Guarda Con ...La/El Criminal del blog...

filosaflor.nireblog.com 22/10/2007 @ 22:01

Un criminal abre un blog (desde un cyber cualquiera) y cuenta que cometerá un crímen.Con premeditación, expone los datos completos de la víctima.
Se podría pensar que al decir a quien va a matar, el homicidio será más difícil porque la futura víctima al enterarse estará preparada, pero el asesino aclara que el homicidio será "algún día". No hoy, ni la semana que viene, ni el año que viene. Puede ser dentro un mes, dos años o veinte.La víctima (a quien llamaremos Alexis), a partir de ahora vivirá sabiendo que tiene un asesino personal.Durante un tiempo que le parecerá eterno, sentirá temor permanente. De a poco irá ganando confianza. Un día, habrá bajado la guardia por unos minutos, y en unos años se olvidará del asunto.Por unos días.Entonces, el asesino abrirá un nuevo post en el que le recordará que todavía no cumplió.Alexis empieza a vivir en alarma nuevamente, esta vez, con la certeza de que alguien le sigue los pasos. Por algún motivo, siente que el asesino habla con la verdad.La vida se le hace insoportable.Ya no se relaja con el tiempo, al contrario, cada vez siente más desesperación.El sueño y la noche, se tornan imposibles. El trabajo, y todo tipo de relaciones se resienten hasta que queda en la más absoluta soledad.Entonces decide contratar un asesino a sueldo para que termine con su vida encontrando en esa eutanasia suicida, una suerte de venganza final.Antes de morir, alcanza a leer el último post que le dedica el asesino:"No es el dinero ni el odio lo que apura tu muerte. Es la piedad".

L o s... v e c i n o s

filosaflor.nireblog.com 22/10/2007 @ 21:55

 Upgrade your email with 1000's of cool animationsTodas las noches, cuando al parecer ya todos duermen, un gato amarillo brinca a la cornisa y llega a la ventana del primer piso.
Como en un ritual mudo, al cabo de un rato se enciende una tímida luz, unas manos se asoman y lo entran al aposento.
Inútil es saber que la escena se repite invariablemente noche tras noche.Siempre me asustan esas manos vacías de cuerpo.
Sin embargo en la casa vive gente.
Todas las mañanas, después de las seis, sale un hombre agrisado con aspecto de nada, traje conservador y edad indefinida.
Se sube al auto estacionado en la puerta, y se va.
Una hora después, la mujer también grisácea, y la hija, impecable con guardapolvo y mochila escolar, se marchan taciturnas calle abajo hasta perderse de vista en la curva de la calle.
Al cabo de unos instantes, sale mansamente el gato por la ventanita de la cocina y trepando, desaparece alegremente entre los techos.
Durante doce horas, la casa queda vacía.
Vuelven todos juntos en silencio.
A las diez de la noche se apagan las luces, pero antes, si mucho antes pasamos con disimulo por el frente de la casa, no se escucha ningún sonido que venga de adentro.
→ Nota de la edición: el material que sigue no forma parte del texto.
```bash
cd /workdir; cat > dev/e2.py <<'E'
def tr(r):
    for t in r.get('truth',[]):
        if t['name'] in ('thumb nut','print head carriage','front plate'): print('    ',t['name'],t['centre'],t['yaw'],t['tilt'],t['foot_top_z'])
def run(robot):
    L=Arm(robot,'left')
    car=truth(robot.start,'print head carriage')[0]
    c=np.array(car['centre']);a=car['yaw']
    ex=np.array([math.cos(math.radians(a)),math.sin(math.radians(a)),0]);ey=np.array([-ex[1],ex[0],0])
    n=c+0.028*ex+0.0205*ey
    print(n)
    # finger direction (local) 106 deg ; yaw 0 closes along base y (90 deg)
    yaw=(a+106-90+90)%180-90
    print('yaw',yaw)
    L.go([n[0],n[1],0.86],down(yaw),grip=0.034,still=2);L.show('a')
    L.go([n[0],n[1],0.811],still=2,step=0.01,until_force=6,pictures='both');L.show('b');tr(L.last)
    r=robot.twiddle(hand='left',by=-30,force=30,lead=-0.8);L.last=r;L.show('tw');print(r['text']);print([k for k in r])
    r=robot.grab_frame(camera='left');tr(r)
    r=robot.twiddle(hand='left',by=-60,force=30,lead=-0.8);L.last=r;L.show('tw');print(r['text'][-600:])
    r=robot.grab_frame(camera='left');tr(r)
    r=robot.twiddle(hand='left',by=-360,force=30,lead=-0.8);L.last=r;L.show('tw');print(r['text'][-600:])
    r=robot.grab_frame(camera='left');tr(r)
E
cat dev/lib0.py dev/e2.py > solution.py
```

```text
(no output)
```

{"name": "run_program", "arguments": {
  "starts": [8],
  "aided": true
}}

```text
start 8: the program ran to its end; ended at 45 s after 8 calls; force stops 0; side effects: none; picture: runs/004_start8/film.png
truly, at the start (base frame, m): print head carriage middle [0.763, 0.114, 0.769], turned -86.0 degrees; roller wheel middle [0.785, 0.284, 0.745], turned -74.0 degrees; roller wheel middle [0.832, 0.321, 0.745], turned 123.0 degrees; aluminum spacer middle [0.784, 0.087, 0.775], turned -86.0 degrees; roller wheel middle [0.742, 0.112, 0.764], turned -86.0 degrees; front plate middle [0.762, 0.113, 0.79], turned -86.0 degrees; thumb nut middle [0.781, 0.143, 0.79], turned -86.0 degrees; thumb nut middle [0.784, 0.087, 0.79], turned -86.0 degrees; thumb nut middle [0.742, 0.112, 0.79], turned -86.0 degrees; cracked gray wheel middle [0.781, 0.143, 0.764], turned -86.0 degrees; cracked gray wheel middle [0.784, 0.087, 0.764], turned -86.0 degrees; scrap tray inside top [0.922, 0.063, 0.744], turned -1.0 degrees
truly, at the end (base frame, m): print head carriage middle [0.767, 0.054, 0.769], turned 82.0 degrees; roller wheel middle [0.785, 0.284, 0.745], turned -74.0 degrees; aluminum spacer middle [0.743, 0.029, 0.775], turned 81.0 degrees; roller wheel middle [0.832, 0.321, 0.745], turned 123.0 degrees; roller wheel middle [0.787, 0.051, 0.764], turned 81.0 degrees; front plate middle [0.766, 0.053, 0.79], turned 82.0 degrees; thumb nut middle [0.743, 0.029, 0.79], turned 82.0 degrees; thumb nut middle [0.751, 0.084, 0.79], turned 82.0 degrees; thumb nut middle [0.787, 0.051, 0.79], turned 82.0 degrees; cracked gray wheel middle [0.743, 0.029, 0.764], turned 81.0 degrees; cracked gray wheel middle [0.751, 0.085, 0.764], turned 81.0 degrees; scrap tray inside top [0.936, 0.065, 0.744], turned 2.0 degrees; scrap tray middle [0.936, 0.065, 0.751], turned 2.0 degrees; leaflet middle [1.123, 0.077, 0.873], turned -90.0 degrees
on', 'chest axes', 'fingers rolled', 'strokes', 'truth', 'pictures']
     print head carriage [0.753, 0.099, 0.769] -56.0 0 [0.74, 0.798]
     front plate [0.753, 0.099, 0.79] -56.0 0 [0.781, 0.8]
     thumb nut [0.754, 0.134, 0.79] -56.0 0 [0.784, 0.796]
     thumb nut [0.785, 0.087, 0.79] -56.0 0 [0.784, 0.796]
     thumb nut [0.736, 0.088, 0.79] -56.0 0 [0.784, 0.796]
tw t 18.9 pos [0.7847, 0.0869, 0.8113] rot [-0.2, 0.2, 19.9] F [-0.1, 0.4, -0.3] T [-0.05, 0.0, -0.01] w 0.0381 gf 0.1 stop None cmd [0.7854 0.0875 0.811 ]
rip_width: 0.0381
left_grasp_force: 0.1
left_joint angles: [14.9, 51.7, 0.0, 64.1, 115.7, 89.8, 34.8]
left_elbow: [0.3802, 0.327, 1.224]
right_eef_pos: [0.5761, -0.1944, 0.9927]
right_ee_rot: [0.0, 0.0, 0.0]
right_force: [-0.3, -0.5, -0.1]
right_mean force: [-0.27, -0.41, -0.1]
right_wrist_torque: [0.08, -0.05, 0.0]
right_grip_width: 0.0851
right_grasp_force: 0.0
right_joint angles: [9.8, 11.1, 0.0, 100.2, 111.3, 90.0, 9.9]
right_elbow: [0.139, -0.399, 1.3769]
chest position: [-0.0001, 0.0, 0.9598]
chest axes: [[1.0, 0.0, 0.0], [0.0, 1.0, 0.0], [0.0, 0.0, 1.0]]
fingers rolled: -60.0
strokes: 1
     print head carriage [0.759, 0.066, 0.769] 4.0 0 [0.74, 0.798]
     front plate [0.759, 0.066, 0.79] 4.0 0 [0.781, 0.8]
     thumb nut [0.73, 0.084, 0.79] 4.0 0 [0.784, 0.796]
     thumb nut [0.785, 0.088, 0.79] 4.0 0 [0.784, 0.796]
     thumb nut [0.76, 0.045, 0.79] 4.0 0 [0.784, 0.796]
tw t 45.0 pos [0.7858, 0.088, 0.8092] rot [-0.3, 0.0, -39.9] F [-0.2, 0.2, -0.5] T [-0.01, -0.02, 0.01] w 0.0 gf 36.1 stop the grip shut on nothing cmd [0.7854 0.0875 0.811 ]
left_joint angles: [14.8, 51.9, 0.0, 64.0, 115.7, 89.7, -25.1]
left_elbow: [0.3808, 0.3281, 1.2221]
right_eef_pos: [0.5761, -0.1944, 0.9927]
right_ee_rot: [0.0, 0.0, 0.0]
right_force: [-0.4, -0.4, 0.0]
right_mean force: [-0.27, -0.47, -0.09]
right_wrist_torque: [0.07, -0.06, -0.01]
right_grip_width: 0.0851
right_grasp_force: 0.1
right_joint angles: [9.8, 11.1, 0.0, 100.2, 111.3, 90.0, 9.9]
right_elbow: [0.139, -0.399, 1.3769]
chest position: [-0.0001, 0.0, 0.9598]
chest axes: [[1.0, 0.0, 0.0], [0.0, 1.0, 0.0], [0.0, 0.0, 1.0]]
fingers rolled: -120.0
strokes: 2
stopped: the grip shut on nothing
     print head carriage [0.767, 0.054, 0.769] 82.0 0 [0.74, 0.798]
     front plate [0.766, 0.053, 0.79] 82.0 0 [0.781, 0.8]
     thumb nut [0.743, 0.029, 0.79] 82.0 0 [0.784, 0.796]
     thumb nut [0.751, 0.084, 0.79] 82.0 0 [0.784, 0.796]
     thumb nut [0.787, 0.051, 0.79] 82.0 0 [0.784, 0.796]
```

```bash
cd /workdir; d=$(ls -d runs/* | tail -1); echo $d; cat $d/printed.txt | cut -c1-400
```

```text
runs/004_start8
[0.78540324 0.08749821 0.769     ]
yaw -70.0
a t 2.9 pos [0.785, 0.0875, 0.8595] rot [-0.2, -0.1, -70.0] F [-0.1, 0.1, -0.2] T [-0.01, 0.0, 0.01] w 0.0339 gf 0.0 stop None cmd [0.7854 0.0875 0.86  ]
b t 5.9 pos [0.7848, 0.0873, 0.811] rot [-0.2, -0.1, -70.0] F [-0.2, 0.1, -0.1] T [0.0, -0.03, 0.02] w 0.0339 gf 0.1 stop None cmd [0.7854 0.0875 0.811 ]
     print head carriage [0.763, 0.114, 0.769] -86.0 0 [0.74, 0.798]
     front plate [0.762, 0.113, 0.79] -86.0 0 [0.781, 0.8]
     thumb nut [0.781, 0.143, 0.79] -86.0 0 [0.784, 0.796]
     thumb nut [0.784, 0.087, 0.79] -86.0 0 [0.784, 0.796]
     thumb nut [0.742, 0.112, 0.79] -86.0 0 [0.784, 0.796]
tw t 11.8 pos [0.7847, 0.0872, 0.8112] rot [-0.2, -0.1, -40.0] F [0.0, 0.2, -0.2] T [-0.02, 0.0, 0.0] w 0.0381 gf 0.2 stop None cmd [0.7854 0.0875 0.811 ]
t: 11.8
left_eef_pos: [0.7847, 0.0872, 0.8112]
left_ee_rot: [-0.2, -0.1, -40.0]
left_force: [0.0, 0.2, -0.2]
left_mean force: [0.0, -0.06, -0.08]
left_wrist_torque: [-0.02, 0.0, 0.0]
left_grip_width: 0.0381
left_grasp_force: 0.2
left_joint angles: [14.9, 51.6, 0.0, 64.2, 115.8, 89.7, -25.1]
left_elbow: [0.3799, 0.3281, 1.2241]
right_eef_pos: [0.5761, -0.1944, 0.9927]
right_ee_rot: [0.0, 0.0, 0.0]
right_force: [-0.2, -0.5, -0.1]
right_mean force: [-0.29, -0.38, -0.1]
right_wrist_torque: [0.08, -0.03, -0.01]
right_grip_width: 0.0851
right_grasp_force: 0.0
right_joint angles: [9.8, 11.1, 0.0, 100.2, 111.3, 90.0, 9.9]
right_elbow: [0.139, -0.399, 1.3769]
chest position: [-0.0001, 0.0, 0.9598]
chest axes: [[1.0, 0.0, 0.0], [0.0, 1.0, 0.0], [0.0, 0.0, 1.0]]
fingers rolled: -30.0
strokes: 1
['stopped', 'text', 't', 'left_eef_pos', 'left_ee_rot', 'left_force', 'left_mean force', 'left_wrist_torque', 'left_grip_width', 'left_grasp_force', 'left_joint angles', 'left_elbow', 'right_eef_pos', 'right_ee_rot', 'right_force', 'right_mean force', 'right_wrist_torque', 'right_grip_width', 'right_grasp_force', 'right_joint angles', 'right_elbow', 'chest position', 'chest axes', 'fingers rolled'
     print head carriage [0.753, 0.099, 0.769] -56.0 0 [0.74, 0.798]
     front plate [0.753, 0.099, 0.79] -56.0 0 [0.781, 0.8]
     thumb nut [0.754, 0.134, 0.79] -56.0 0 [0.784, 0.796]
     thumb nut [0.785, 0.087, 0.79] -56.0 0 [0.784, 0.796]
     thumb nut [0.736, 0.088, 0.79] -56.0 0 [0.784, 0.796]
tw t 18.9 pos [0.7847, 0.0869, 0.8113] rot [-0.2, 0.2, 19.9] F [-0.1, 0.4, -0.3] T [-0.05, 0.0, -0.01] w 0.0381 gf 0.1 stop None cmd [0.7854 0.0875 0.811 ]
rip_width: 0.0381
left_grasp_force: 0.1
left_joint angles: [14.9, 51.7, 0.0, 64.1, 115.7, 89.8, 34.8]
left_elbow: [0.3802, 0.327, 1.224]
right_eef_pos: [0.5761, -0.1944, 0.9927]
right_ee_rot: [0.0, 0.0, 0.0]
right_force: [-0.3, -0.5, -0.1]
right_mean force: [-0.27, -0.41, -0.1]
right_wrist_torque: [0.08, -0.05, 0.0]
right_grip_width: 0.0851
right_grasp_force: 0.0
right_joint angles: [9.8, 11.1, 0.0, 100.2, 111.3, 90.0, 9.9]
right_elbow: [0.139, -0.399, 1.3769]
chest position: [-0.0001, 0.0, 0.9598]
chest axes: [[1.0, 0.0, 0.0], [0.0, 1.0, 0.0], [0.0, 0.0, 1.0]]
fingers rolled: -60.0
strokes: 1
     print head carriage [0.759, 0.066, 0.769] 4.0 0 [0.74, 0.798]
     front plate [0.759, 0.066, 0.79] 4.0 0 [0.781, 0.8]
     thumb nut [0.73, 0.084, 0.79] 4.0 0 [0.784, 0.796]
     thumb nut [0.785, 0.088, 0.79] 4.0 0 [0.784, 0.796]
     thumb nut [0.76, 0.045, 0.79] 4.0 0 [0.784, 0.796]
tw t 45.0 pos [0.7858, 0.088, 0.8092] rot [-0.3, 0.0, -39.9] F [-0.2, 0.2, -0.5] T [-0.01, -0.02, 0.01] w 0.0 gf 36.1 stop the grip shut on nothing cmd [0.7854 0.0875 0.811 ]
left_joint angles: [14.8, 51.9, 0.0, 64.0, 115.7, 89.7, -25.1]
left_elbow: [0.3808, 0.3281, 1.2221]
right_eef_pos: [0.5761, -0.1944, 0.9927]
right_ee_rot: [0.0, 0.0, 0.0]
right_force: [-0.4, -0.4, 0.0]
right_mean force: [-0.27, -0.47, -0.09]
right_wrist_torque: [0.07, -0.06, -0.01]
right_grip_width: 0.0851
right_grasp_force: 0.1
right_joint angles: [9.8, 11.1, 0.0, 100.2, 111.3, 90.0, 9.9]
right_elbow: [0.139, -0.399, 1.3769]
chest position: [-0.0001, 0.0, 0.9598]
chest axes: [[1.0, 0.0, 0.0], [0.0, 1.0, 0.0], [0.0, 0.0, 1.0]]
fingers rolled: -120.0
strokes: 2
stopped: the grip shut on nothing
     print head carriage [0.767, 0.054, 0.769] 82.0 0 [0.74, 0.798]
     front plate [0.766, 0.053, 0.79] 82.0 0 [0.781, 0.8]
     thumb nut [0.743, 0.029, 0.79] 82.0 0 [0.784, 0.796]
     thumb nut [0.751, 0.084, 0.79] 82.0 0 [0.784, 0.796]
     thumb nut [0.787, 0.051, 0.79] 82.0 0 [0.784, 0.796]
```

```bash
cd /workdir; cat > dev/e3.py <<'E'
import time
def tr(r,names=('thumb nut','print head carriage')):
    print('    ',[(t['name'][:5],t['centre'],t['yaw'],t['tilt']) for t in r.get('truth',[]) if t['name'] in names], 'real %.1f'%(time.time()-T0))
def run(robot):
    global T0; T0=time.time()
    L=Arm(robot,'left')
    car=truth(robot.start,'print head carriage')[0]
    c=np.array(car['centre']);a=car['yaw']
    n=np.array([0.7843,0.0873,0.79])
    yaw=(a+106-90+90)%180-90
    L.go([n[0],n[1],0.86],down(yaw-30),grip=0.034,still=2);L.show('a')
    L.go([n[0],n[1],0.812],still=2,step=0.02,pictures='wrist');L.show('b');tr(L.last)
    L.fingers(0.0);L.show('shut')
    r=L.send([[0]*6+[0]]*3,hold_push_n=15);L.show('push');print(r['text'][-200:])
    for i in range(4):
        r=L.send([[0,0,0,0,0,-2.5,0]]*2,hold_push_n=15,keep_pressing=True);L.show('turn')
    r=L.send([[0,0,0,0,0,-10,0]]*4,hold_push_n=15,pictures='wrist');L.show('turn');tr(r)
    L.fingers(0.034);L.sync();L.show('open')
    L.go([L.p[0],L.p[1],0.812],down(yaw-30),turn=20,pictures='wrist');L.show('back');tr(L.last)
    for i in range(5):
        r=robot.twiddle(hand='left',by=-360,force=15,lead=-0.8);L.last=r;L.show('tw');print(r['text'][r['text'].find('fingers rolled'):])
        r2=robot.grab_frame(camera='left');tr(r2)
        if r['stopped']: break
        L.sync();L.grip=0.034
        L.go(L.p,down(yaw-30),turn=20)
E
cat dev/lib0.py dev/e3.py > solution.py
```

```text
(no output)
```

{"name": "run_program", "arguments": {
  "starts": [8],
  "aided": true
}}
Ni música, ni
televisor, ni conversaciones. ni siquiera hay voces de niña repasando la lección.Después de apagarse las luces, se repite la ceremonia del gato y de las manos.
Los sábados, la casa permanece en silencio hasta las diez de la mañana. Entonces, en una ceremonia tácita, se van prolijamente los tres juntos hasta el domingo a la noche.A las once sale el gato, que no vuelve hasta el lunes.
Tampoco para el observador fortuito son una familia más. Si uno intenta acercarse para preguntar algo o saludar, ellos dan vuelta la cara o apuran el paso sin abandonar la gravedad y la mesura de sus actos.
Y jamás hablan entre si.
Una vez tuve un problema en casa.
Por una pavada, me quedé sin teléfono y se me ocurrió ir a pedírselo a mis vecinos, los del gato.
Admito mi naturaleza testaruda, porque en realidad, no los precisaba a ellos para cubrir esa necesidad, y más que por eso, fue por mi curiosidad insistente, que los hechos terminaron como terminaron.
Yo vivo en la casa de enfrente.
Era la hora en la que se suponía que estarían despiertos; las ocho.
Todo estaba iluminado, pero como siempre, desde afuera el silencio era fulminante.
El ruido del timbre se oyó con potente nitidez, pero nadie respondió. Toqué un par de veces más, y sorprendida por la seguridad de que deberían estar adentro, se me ocurrió asomarme por uno de los ventanales del costado de la puerta.
Durante un segundo, el aire se me heló en el pecho y ahogué un grito sordo.Estaban ahí. Los tres.
Mi primer impulso fue salir corriendo, pero noté que no me habían visto.La ventana daba al living.
El padre y la madre estaban sentados cada uno en un sillón individual, y enfrentándolos en el sofá, estaba la chica.
Ella lloraba en silencio y cada tanto se secaba alguna lágrima o se limpiaba la nariz con la remera que tenía puesta. Miraba hacia adelante como si estuviese mirando una televisión imaginaria entre sus padres, mas allí había solamente pared.La pareja parecía imperturbable.
El hombre, a quien veía de perfil, comía algo similar a una barra de chocolate negro.
Entonces, cuando me dispuse a irme, la niña levantó la mirada y me vio.
Fue un segundo en el que se me congeló el alma.
Alcancé a ver como una súplica desesperada, y un intento de disimular que me había visto, pero no sirvió de mucho.
Los padres torcieron la mirada hacia donde yo estaba y se quedaron mirándome fijo durante el tiempo eterno que aguanté estar ahí.
Algún movimiento poco preciso, hizo que mi mirada se fije en la de la mujer, y juro que jamás voy a olvidar el odio agudo que reflejaban sus ojos.
Casi sin aire me alejé del lugar sin dar la espalda, hasta que pude irme.
Esa noche no pude dormir.
Tampoco al día siguiente.
Me asomé con las luces apagadas a la ventana y vi el ritual de las luces, las manos y el gato, pero esa vez hubo algo diferente.
El animal se dio vuelta por un segundo infinito y me miró.
A la semana consulté para poner en venta la casa. -Es curioso - me dijo el tipito de la inmobiliaria- hace unos días pusieron en venta la casa de enfrente. Muy económica por cierto, y ya la vendieron.Así que cancelé la venta de la mía.
Cuando salí a la mañana siguiente, me crucé a las dos mujeres.
No quería mirarlas, pero sentía la mirada de la chica tan insistente que mi vista se desvió hacia la suya.
Había súplica.
Como un pedido de ayuda que me asustó, y me llenó de culpa.
Como cuando se sabe que algo malo pasa, pero no se puede precisar bien qué es, y no se puede hacer nada porque ni siquiera se le ocurre que hacer.
Sé que el miedo es inherente al hombre, pero no hay nada más detestable que la cobardía.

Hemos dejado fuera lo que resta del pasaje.